“I’ve got the joy, joy, joy, joy, down in my heart.” So goes the children’s tune I first learned in a Sunday School class more than thirty years ago. “It’s down in my heart to stay,” the familiar refrain ends. But joy, leaking out of these fractured human containers, has a way of escaping.
The car breaks down. The boss needs you to work the entire weekend. The school calls about your misbehaving child. Bills clog the mailbox. It’s akin to having an emotional vacuum cleaner hooked up to your chest. Before long, the joy, joy, joy, is gone, gone, gone, sucked out of you quicker than a flushing toilet.
The holiday season does not insulate us from this threat to joy.
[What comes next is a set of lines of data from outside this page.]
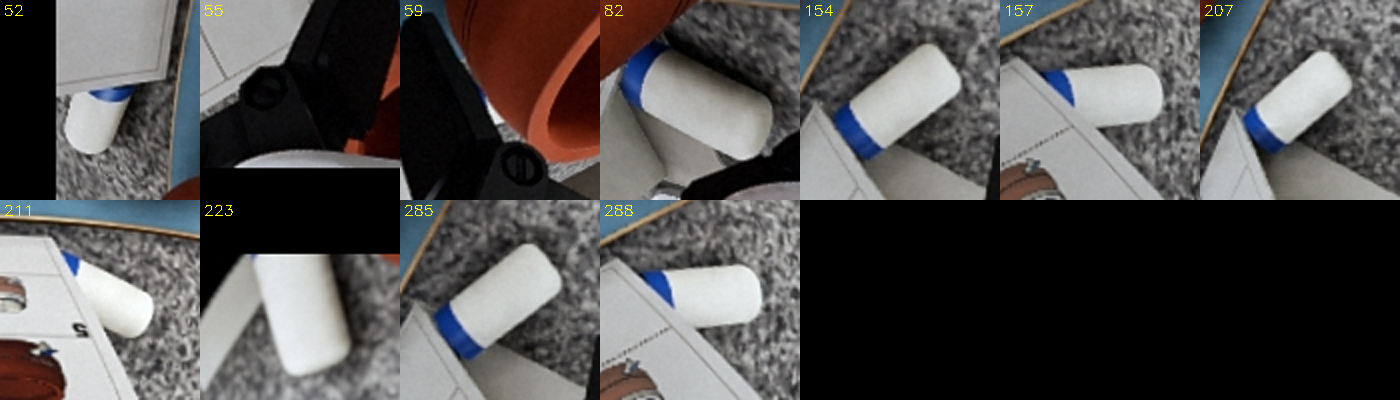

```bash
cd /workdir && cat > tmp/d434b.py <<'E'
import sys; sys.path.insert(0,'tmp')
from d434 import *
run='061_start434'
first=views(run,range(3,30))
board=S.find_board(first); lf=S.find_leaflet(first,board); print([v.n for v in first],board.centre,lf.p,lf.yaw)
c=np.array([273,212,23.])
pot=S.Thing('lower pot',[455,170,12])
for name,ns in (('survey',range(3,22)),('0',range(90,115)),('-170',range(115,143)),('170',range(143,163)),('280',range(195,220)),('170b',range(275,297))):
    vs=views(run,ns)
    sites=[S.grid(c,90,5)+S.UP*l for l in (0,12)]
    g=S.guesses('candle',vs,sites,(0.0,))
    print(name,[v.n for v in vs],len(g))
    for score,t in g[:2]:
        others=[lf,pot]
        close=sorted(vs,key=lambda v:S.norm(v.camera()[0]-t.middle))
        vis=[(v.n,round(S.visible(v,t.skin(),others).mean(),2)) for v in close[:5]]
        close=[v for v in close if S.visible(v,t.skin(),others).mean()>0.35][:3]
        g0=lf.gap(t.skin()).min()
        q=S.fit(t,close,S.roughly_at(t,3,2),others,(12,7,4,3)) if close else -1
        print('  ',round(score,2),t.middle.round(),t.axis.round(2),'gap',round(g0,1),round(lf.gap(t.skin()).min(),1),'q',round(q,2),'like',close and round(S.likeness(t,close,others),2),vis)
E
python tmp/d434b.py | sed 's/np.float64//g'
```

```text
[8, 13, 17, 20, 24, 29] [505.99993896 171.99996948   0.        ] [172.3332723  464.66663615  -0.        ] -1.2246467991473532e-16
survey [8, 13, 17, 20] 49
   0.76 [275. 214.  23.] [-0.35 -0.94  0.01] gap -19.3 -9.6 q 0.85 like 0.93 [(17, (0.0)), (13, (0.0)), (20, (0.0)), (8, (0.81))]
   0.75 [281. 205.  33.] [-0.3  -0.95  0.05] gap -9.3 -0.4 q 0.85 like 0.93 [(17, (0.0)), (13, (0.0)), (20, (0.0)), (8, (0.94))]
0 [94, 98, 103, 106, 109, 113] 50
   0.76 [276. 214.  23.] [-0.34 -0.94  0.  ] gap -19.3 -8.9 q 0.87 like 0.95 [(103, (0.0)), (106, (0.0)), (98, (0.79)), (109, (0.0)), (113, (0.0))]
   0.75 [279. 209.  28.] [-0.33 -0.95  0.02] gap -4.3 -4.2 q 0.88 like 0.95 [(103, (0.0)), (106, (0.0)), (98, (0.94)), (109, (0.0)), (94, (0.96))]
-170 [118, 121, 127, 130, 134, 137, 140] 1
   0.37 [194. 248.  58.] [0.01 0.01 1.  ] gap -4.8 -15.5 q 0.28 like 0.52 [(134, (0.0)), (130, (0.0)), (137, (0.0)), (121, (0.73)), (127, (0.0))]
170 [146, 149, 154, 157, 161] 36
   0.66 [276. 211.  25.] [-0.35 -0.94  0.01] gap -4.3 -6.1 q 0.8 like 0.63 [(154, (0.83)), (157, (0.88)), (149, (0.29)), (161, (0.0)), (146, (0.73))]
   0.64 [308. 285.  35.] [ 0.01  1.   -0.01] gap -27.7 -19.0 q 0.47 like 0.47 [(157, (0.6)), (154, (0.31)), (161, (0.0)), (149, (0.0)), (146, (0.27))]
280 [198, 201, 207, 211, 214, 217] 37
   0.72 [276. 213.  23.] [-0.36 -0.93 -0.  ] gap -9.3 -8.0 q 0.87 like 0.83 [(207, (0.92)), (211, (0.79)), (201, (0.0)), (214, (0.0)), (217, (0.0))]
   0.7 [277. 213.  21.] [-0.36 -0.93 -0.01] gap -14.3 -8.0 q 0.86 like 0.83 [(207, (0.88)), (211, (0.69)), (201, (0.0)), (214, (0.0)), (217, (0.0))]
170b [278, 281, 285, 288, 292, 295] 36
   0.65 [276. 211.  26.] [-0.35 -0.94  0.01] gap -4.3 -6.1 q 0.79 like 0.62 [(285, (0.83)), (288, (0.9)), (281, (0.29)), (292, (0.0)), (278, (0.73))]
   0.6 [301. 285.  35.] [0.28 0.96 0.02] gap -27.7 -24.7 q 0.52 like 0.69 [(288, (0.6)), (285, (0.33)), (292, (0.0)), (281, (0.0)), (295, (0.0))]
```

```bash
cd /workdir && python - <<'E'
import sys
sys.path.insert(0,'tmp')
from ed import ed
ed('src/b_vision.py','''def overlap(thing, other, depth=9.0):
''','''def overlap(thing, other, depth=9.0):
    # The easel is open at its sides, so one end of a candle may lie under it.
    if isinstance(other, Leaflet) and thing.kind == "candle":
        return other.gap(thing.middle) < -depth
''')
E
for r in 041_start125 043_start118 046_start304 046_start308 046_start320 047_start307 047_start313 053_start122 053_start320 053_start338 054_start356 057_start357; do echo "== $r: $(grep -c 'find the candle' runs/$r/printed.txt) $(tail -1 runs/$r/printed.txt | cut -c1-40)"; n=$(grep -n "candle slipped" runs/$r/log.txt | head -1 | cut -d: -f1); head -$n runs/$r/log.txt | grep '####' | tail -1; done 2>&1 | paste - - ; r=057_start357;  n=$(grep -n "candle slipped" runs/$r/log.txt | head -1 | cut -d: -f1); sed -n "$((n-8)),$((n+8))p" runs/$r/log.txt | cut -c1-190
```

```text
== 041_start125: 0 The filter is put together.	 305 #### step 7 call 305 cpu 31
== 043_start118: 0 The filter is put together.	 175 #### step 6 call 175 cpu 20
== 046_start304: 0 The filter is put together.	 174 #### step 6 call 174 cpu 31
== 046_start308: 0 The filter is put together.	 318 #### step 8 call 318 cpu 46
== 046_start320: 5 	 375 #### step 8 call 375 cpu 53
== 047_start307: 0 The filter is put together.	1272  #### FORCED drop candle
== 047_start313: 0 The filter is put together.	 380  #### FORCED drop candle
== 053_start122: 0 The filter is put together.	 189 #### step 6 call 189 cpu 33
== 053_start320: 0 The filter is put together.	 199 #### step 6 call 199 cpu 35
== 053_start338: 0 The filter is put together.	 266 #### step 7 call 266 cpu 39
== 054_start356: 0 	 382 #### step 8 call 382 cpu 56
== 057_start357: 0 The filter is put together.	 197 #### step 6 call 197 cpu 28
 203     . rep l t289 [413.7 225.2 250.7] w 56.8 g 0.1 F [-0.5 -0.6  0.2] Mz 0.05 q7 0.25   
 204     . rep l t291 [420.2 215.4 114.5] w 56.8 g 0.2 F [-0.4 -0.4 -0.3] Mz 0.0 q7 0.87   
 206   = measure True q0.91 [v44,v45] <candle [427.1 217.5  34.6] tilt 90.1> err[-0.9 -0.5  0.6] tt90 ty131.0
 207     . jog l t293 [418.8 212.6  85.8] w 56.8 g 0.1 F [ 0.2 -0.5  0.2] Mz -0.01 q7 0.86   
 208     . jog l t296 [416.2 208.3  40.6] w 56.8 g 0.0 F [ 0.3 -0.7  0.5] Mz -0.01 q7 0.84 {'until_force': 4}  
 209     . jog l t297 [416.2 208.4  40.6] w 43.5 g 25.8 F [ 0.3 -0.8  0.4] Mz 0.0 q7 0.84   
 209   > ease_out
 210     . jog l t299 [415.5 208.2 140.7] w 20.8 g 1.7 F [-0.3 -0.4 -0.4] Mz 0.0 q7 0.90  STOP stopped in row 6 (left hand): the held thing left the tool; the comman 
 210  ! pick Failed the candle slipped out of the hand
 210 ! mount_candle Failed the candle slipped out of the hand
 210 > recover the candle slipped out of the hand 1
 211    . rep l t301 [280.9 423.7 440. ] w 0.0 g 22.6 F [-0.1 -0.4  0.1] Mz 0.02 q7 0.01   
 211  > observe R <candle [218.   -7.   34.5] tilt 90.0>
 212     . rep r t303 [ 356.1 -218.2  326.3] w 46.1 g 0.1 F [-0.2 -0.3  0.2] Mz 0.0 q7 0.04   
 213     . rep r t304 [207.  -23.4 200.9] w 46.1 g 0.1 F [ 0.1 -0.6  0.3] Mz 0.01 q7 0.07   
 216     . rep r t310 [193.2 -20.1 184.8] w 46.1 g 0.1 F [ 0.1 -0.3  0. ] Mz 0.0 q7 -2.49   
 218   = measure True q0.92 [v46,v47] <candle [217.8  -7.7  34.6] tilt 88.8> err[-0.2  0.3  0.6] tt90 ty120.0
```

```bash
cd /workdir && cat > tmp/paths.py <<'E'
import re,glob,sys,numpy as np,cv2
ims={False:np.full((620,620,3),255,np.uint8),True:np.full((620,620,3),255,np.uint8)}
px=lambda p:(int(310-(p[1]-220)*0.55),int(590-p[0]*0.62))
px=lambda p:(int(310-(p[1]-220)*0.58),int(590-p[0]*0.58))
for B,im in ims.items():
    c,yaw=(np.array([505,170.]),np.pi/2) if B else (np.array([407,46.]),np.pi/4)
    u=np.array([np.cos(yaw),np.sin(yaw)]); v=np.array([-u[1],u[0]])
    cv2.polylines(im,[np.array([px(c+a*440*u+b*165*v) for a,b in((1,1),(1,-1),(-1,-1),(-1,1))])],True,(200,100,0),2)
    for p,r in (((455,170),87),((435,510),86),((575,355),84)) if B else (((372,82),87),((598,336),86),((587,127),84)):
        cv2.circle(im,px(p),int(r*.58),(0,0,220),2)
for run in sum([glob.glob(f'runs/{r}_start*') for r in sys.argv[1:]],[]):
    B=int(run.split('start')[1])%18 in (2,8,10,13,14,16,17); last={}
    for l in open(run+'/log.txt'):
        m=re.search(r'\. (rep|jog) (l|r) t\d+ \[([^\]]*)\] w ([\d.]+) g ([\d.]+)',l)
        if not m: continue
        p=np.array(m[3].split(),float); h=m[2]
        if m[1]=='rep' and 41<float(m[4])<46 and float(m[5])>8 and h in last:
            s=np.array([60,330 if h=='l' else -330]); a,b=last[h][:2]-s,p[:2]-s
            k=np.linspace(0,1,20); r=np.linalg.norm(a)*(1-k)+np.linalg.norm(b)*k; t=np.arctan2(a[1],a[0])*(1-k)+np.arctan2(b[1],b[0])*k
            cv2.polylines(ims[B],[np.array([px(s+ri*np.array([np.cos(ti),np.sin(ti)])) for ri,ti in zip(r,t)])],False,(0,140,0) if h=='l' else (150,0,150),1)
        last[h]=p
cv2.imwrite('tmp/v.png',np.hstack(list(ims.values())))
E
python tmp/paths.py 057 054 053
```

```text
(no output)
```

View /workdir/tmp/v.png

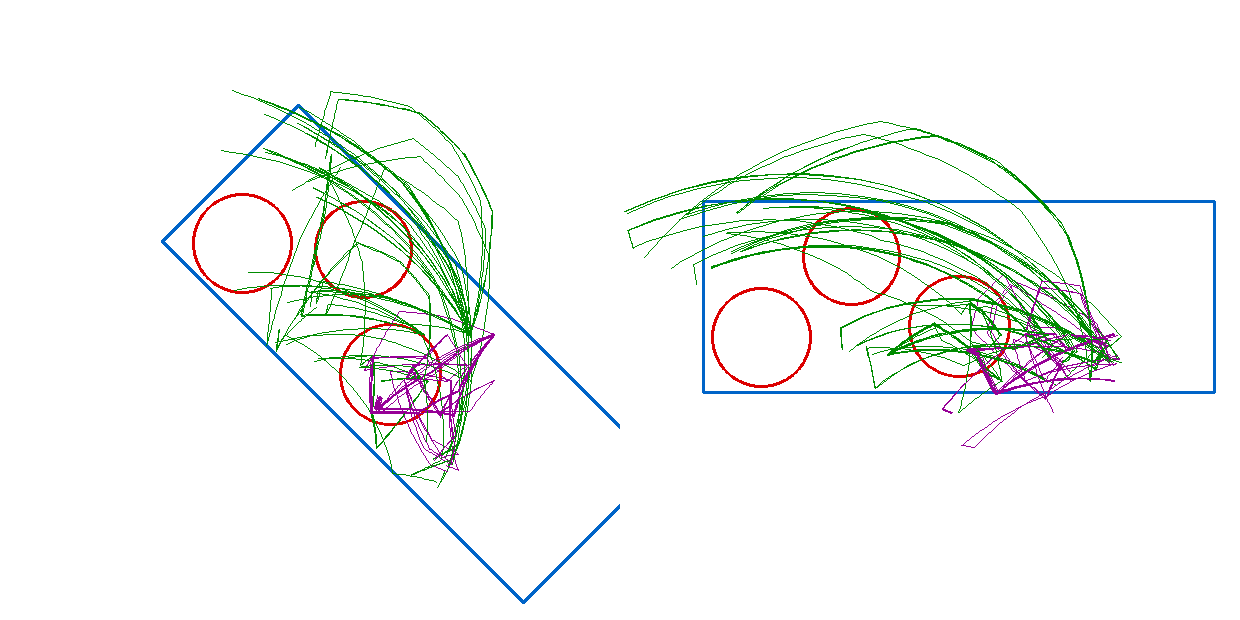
Oh sure, everyone we pass wishes us a “Merry Christmas,” or a “Happy Holidays” or “Have a Happy New Year.” We return those rehearsed lines with a cliché of our own and trudge on. But joy is missing in our words and in our hearts.
When I was a teenager one of the greatest marketing campaigns to ever be unleashed was produced by the Wendy’s hamburger chain. A trio of senior adult women gathered around a “big fluffy bun.”
After they removed the lid off this massive bread roll they were greeted with the tiniest speck of a hamburger patty. Actress Clara Peller then uttered her famous line: “Where’s the beef?”
This line has been adapted and employed in movies, popular culture, and even a presidential debate. Any time someone makes an offer, and its substance doesn’t live up to its billing, I’m reminded of this line and the scandalized demand of Ms. Peller.
I’ve been reminded of the line this holiday season as well. Looking around at my fellow-believers, and often at myself, I wonder where the joy is. Why are those who celebrate the Christ-child so unhappy? Where is the enjoyment for those who claim this to be the greatest season of the year? Where is the gladness in the gathered masses who instead sing Christmas carols with the same enthusiasm of a funeral dirge?
For the life of me, I can’t find the joy. We look fatigued at best and apathetic at worst. Maybe our shopping list has been overwhelming; or juggling our busy December schedule has gotten the better of us; or maybe some of us are just too angry at a municipality somewhere that banned a nativity scene.
Where is the joy? Where is the party? Where is the enthusiasm and celebration of faith? Where is the beef, Ms. Peller? Where is the beef, indeed?
But if you listen, you might hear joy’s beautiful song. Listen for it in the ringing bell outside your favorite department store as you’re invited to give to the poor. Hear it in the giggle of your children as they wait in line to sit on Santa’s knee. Look at it sitting there around your holiday table, the faces of your friends, family, and loved ones. Joy is in every Christmas caroler, every gift given, every holiday meal shared, and in every reading of the nativity story.
Joy waits, like all well-mannered guests, to be invited in. It longs, not to seep out of our spirits like a leaking faucet, but to be turned loose as a torrent. But that will not happen until we grant it permission, until we turn the switch.
In the old King James Version of the Christmas story, the angel appears to the shepherds in Luke 2 and speaks the fantastic words, “Behold, I bring you good tidings of great joy, which shall be to all people. For unto you is born this day in the city of David a Saviour, which is Christ the Lord.”
Those simple shepherds tore through the dark Bethlehem streets, unable to quench the joy in their hearts. Eventually, they had to return to their sheep. They had to go back to work. But they did not lose their joy in the process. They went back to the fields “glorifying and praising God for all the things they had heard and seen.”
The “joy, joy, joy, joy was down in their heart to stay.” May it be in yours as well.